The genus Serrata was established by Jousseaume in 1875, with Serrata serrata (Gaskoin, 1849) as type species. Boyer recognized 35 species of Serrata from the bathyal zone of New Caledonia in this work, of which four had been previously described in other genera and 31 were described as new, including S. inflata. This increased five-fold the Recent diversity known in the genus at the time.

The family Marginellidae is placed within the superfamily Volutoidea and order Neogastropoda. Members are characterized by small, glossy and polished shells, a thickened outer lip often with internal denticles, and strong plaits on the columella.

== Description ==

The holotype, which remains the only known specimen, measures 2.25 mm in length (MNHN-IM-2000-20619), making Serrata inflata one of the smallest members of the genus in New Caledonia.

As is typical for the genus Serrata, the shell is characterized by:

- a minute, solid and opaque to subtranslucent shell
- a glossy, polished surface without periostracal sculpture
- a paucispiral protoconch
- an ovate to biconical outline; in this species distinctly inflated, as reflected by the specific epithet inflata
- a narrow aperture widening slightly toward the base
- an outer lip that is moderately thickened and slightly reflected, with internal denticulation
- several columellar plaits (typically 4-5 in the genus) decreasing in size posteriorly

The shell is whitish to cream in ground color in the preserved holotype (as seen in the MNHN photographs). The spire is low to moderately elevated, with flat to slightly convex whorls. The body whorl is strongly inflated and dominates the total shell height, giving the species a bulbous appearance compared to the more slender or fusiform species such as S. fusulina or S. cylindrata described in the same paper.

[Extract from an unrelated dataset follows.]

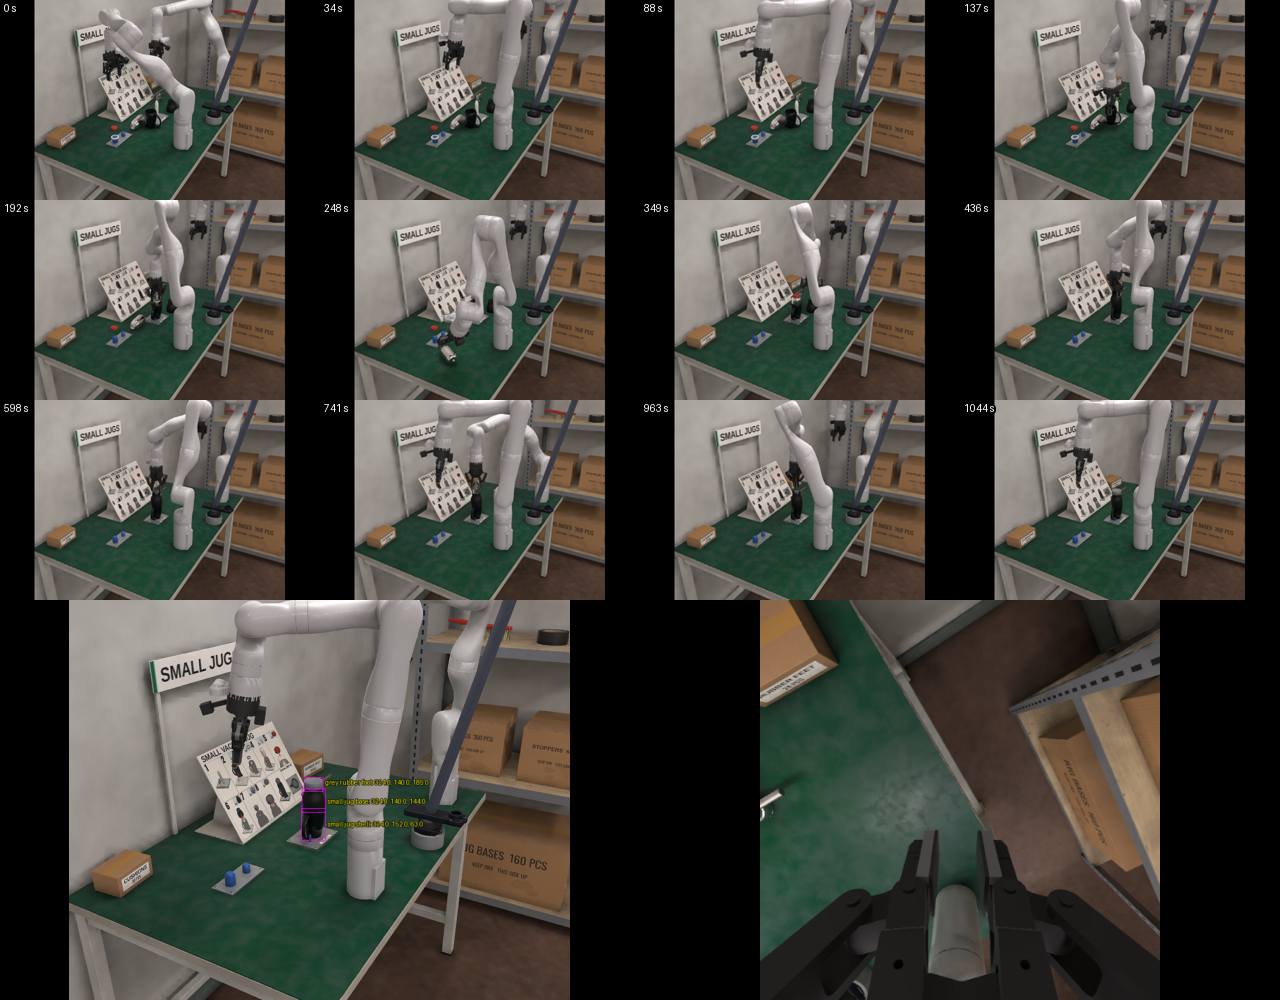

Like other marginellids, S. inflata is inferred to be a carnivorous micro-predator, feeding on small invertebrates such as polychaete worms and small crustaceans using a rachiglossate radula and an extensible proboscis, although the radula of this species is currently unknown due to the paucity of material.

== Distribution and habitat ==

This marine species is endemic to New Caledonia and occurs in the bathyal zone off the northeastern coast.

Type locality: Passe de Hienghu, northeastern New Caledonia, 20°33′S, 165°00′E, at 270-282 m depth [BATHUS 1: stn DW 688].

Collection data: collected on 16 March 1993 during the BATHUS 1 expedition aboard R/V Alis, by Bouchet & Richer de Forges-IRD.

According to WoRMS, the known depth range is 270-282 m. This places it in the upper bathyal zone, on the outer continental shelf / upper slope. The benthic habitat in this region is characterized by mixed sandy-muddy bottoms and hard substrates associated with the New Caledonian barrier reef passes.

Boyer noted that 31% of the Serrata species identified from New Caledonia were represented in collections by only a single specimen, indicating that deep-sea diversity in the region remains very incompletely known, and S. inflata appears to belong to this category, being known only from its holotype.

== Type material ==

- Holotype: MNHN-IM-2000-20619, size 2.25 mm, dry shell (dd), deposited in the Muséum national d'Histoire naturelle, Paris. Formerly figured as Fig. 39 in Boyer (2008: p. 415-416).

No paratypes were designated.

== Etymology ==

The specific epithet inflata is from Latin inflatus meaning inflated or swollen, referring to the markedly inflated, bulbous body whorl that distinguishes this species from its congeners.